Старик с костылём и ещё две бабушки, притащившиеся от своих дворов с керосиновыми лампами, помогли Афанасию подняться, отряхнули его, огладили ладонями. Кости, рёбра, кажется, не поломаны, глаза целы, хотя подзаплыли синяками. И голова не пробита, только что лицо изрядно умыто кровушкой. Потоптался – тут побаливает, там саднит. Сплюнул густо-кроваво, отмахнул пренебрежительно кистью руки:
– Ладно, жить можно.
– Целёхонек? Вот и ладненько, – беспрерывно оглаживали и отряхивали пожилые люди, любившие Афанасия, помнившие его добро, бескорыстие, трудолюбие. – Уделали тебя, но до свадьбы, чай, заживёт. А на парней, дураков деревенских, слышь, не шибко злись: завидушшие они, вот и отдубасили тебя. Жисть-то у нас тута, сам знашь, не жисть, а сущая каторга. А ты вона каким соколом нагрянул в родные края, сытый да гладкий. Прости уж имя, а?

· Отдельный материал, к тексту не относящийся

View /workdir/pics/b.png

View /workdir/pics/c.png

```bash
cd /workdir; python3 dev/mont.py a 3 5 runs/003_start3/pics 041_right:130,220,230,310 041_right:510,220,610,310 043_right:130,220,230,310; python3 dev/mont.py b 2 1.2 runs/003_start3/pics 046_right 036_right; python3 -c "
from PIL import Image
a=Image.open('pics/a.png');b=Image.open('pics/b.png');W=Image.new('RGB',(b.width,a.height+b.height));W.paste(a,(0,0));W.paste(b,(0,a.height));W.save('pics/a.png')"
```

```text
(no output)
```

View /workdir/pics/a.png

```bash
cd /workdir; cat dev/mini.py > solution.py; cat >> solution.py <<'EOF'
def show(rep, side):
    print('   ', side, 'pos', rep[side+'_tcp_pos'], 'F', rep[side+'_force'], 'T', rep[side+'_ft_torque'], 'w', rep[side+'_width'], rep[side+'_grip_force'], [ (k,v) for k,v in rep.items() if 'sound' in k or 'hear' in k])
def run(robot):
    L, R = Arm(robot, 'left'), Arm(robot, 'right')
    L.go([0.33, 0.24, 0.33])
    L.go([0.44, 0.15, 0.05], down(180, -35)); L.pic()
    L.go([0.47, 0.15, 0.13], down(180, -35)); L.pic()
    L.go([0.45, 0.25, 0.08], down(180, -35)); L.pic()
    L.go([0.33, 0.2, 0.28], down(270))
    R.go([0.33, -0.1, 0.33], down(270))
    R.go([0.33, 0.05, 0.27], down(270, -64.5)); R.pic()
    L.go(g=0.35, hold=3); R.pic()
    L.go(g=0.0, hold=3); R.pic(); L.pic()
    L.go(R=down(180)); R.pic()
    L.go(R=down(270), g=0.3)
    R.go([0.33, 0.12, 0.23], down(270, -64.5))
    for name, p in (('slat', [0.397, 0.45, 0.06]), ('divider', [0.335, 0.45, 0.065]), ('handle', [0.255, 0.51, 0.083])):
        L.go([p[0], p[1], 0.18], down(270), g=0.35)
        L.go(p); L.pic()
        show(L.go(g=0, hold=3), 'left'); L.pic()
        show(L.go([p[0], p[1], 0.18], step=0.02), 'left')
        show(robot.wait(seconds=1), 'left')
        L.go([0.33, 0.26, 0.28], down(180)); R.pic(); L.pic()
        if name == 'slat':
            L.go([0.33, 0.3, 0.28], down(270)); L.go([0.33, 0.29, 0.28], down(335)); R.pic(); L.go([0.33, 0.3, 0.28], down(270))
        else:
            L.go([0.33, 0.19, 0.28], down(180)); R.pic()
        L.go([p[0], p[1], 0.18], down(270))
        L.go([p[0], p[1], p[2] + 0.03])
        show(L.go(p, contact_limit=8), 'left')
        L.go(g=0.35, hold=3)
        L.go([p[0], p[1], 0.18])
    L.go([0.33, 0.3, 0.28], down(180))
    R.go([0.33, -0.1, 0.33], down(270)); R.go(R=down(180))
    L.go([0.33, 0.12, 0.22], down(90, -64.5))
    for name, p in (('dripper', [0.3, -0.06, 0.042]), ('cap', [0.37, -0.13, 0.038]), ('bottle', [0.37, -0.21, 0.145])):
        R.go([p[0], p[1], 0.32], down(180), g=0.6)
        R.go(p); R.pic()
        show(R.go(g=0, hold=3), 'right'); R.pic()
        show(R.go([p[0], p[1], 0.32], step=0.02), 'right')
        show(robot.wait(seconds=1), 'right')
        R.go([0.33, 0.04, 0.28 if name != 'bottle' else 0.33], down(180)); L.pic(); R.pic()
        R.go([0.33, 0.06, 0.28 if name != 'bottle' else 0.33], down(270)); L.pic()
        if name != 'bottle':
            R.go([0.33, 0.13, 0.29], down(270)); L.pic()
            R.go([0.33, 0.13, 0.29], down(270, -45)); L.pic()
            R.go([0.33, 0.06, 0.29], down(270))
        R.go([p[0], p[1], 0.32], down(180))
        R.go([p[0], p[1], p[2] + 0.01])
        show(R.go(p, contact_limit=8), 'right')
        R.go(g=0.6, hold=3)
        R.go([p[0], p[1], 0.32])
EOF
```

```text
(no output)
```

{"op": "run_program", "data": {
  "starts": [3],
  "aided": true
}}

– Да я ничего! Бывает. Спасибо большое, люди добрые, что помогли. Поковылял я.
– С богом, Афанасьюшка, с богом, родимый.
Френч располосован, без единой пуговицы. Сорвал его с себя, утёр лицо и руки и забросил в кусты.
«Эх, Катя, Катенька, Катюша», – сдавленно вздохнул, не смогши разжать зубов.
Что ещё сказать, чем явить свою великую досаду и печаль – не знает. Лишь поматывается, как оглоушенный. Понимает: судьбу какой-то грубой, беспощадной и пока что ещё ему неведомой силой развернуло, перекособочило её рельсы. На каком таком паровозе ехать дальше? Окольными, а не магистральными путями отныне продвигаться? Но если и продвигаться, то – куда? Куда и зачем? Куда и зачем – без неё! Жить, мечтать, дышать, радоваться, горевать – многое, многое из того, что называется жизнью, без неё?
«Катя, Катенька…»
А – вслух:
– Уы-уы-уы-уы… – И уже не слова выпадают сквозь накрепко сдавленные зубы, а что-то утробно безобразное, страшное.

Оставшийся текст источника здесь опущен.